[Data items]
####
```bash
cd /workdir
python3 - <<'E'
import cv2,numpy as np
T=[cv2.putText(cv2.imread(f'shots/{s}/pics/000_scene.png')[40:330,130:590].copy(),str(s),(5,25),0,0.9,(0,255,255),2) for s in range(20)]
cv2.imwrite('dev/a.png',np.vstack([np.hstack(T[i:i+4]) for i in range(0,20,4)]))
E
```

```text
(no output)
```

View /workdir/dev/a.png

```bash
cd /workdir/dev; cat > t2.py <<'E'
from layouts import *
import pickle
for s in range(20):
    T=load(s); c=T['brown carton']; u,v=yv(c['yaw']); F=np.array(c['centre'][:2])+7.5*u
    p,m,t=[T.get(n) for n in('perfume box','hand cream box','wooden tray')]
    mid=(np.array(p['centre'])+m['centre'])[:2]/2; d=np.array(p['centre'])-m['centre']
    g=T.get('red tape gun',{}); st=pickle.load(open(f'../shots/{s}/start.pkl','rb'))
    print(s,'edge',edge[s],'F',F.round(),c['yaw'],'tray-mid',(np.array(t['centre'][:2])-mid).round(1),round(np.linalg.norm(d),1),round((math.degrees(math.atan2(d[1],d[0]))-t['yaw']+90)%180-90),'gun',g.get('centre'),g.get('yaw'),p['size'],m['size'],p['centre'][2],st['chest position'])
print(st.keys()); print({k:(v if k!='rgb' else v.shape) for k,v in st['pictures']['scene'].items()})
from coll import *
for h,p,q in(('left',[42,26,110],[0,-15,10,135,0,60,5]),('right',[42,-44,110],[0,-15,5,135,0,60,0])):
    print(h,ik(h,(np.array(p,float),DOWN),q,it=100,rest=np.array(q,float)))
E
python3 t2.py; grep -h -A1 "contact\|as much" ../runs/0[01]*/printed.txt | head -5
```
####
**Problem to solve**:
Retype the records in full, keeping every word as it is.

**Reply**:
```bash
cd /workdir
python3 - <<'E'
import cv2,numpy as np
T=[cv2.putText(cv2.imread(f'shots/{s}/pics/000_scene.png')[40:330,130:590].copy(),str(s),(5,25),0,0.9,(0,255,255),2) for s in range(20)]
cv2.imwrite('dev/a.png',np.vstack([np.hstack(T[i:i+4]) for i in range(0,20,4)]))
E
```

```text
(no output)
```

View /workdir/dev/a.png

```bash
cd /workdir/dev; cat > t2.py <<'E'
from layouts import *
import pickle
for s in range(20):
    T=load(s); c=T['brown carton']; u,v=yv(c['yaw']); F=np.array(c['centre'][:2])+7.5*u
    p,m,t=[T.get(n) for n in('perfume box','hand cream box','wooden tray')]
    mid=(np.array(p['centre'])+m['centre'])[:2]/2; d=np.array(p['centre'])-m['centre']
    g=T.get('red tape gun',{}); st=pickle.load(open(f'../shots/{s}/start.pkl','rb'))
    print(s,'edge',edge[s],'F',F.round(),c['yaw'],'tray-mid',(np.array(t['centre'][:2])-mid).round(1),round(np.linalg.norm(d),1),round((math.degrees(math.atan2(d[1],d[0]))-t['yaw']+90)%180-90),'gun',g.get('centre'),g.get('yaw'),p['size'],m['size'],p['centre'][2],st['chest position'])
print(st.keys()); print({k:(v if k!='rgb' else v.shape) for k,v in st['pictures']['scene'].items()})
from coll import *
for h,p,q in(('left',[42,26,110],[0,-15,10,135,0,60,5]),('right',[42,-44,110],[0,-15,5,135,0,60,0])):
    print(h,ik(h,(np.array(p,float),DOWN),q,it=100,rest=np.array(q,float)))
E
python3 t2.py; grep -h -A1 "contact\|as much" ../runs/0[01]*/printed.txt | head -5
```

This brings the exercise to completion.